"I am on no one's side here, Troy," my brother answers. "I am on the family's side, putting the family interest at heart and nothing more," Henry continues.
I hope he will stop talking now, "The weight of this family rests on your shoulders, bro. It has always been that way since we were kids. You should get it together and do as Mom says."
"Yes," I reply, "it has been like this since we were kids. Maybe it is time to make it different." I start to walk off, but I turn back to Henry. "Maybe this is the time for me to be a little bit selfish, don't you think? I am not resting until I find Camile and make her return home."
I leave Henry's house and head to Mother's mansion. The empty passenger seat of my car terrifies me, and the thought of never having Camile sit in it again is scary.
I am more terrified to go back to an empty house — a house devoid of Camile's presence.
I picture Camile rolling down the car window, allowing her hair to be blown by the cold evening wind.She was perfect.She is perfect, I correct myself.
I can't bring myself to think of her in the past. She is still in my life, and I want to keep it that way.
I stop the car when I get to Mother’s garage. The maids point to the balcony when I demand to find my mother.
“Well, isn’t it Troy Robinson, my very own son?” Mother says as she pours herself a glass of wine. She is sitting the balcony, looking up at the sky in the evening breeze. “I never thought you’d willingly walk into this house since all the drama you put together at the hospital.”
"Mom." I bend to observe her. "Where is Camile? Please tell me where she is."
Mother is shocked; she searches my eyes and listens to me beg her for Camile's location. "You are gone, aren't you?" She sounds terrified, as if she has just discovered my worst sickness. "You are long gone; is there nothing I can do to bring you back to me?"
"What are you talking about, Mom?"
My mother heaves a sigh. “You are helplessly in love with Camile,” she says. “There is nothing I can do that will make you stop looking for her, is there?”
I shake my head. "I don't know what you are talking about, Mom," I retort. "I just want to see Camile, I just want to hold her, and I beg you to tell me where she is."
“I don’t know where she is,” she asserts. “I only threatened her to leave you. I don’t know where she went.”
I exhale, standing up and looking down at her. "Did you pay her off?"
Mother chuckles, "Pay her? No! That girl is stubborn; I wonder how you so easily won her heart." She continues, "She wouldn't take a dime even when I offered it."
“What do you threaten her with?” I ask.
"You." She smiles and sips her wine. "She loves you, Troy. I never thought she would leave because of you."
“What did you threaten to do to me?”
"I told her I'd strip you of your position at the hospital," she says. "I told her I'd put Henry in your place and make you lose your relevance. All she had to do was disappear into the thin air."
My heart sinks as I hear my mother speak. She speaks without emotion, and it scares me to know she is my mother.

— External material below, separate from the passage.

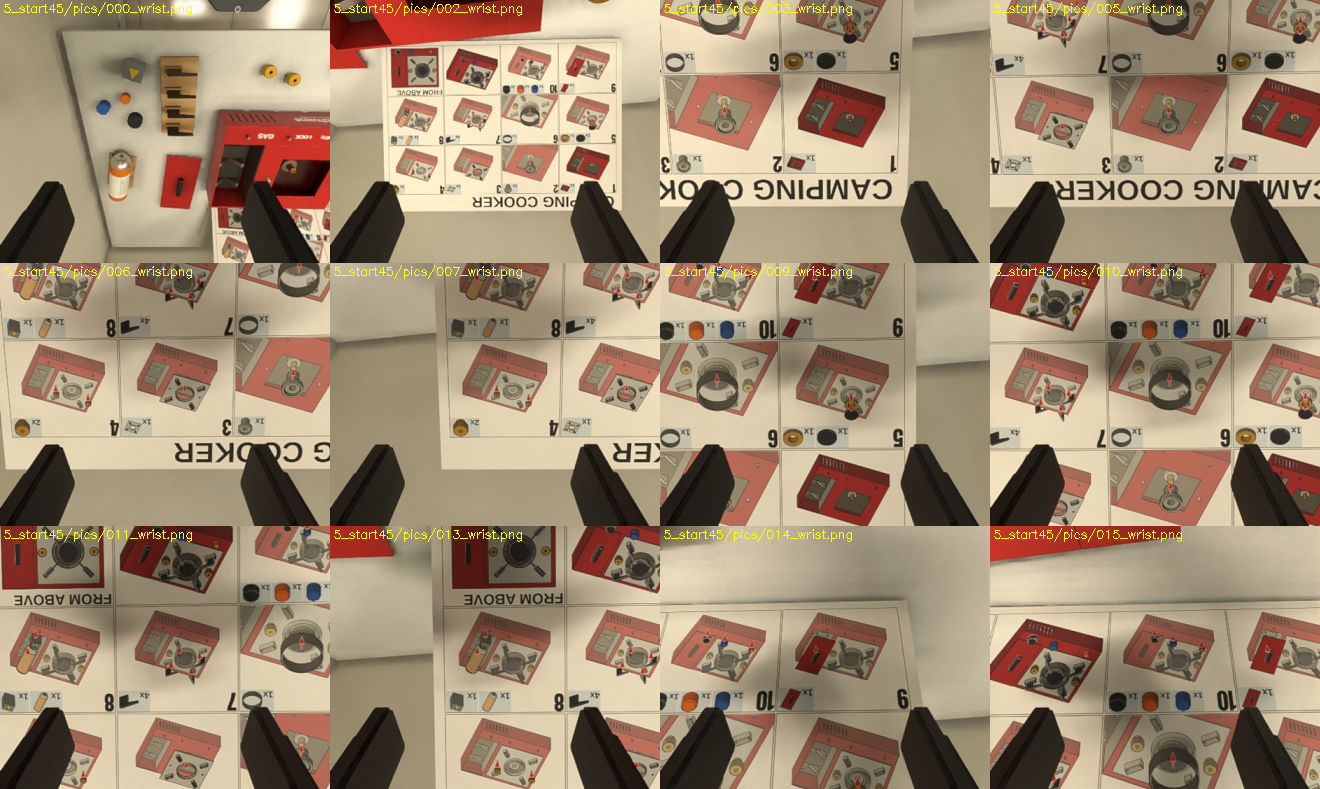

I motion to leave, but she stops me. "Troy," she says, "I underestimated you both. You and Camile have gone against all odds to prove you are meant for each other. I am sorry I tried to pull you two apart."
"Your apology is useless until I find Camile Howard," I say. "You are right; I am not stopping until I find her."
I dash out of Mother's mansion and return home. My million-dollar apartment is as empty as I imagined it would be.
I can't believe I had been living here alone for years, but today, all I see is a house without Camile and decorations that remind me of her.
I think of our times together, the meals she cooked with me, the songs we sang, and the bed we shared. Six months was a short time to fall in love with my junior surgeon at the hospital.
Six months was a short time to want to marry someone for life. But here I am, unable to think of anything else but the girl I once disliked.
The girl I never welcomed in my mother's home whenever she came around. "Fuck!" I whisper to myself, holding myself back from punching the wall.
I try to put the puzzle pieces together. If my mother called Camile when I was with Henry, it only means she is somewhere not far away. She wouldn’t have a job yet; the only place she would go was where she had always wanted to be - her father's house.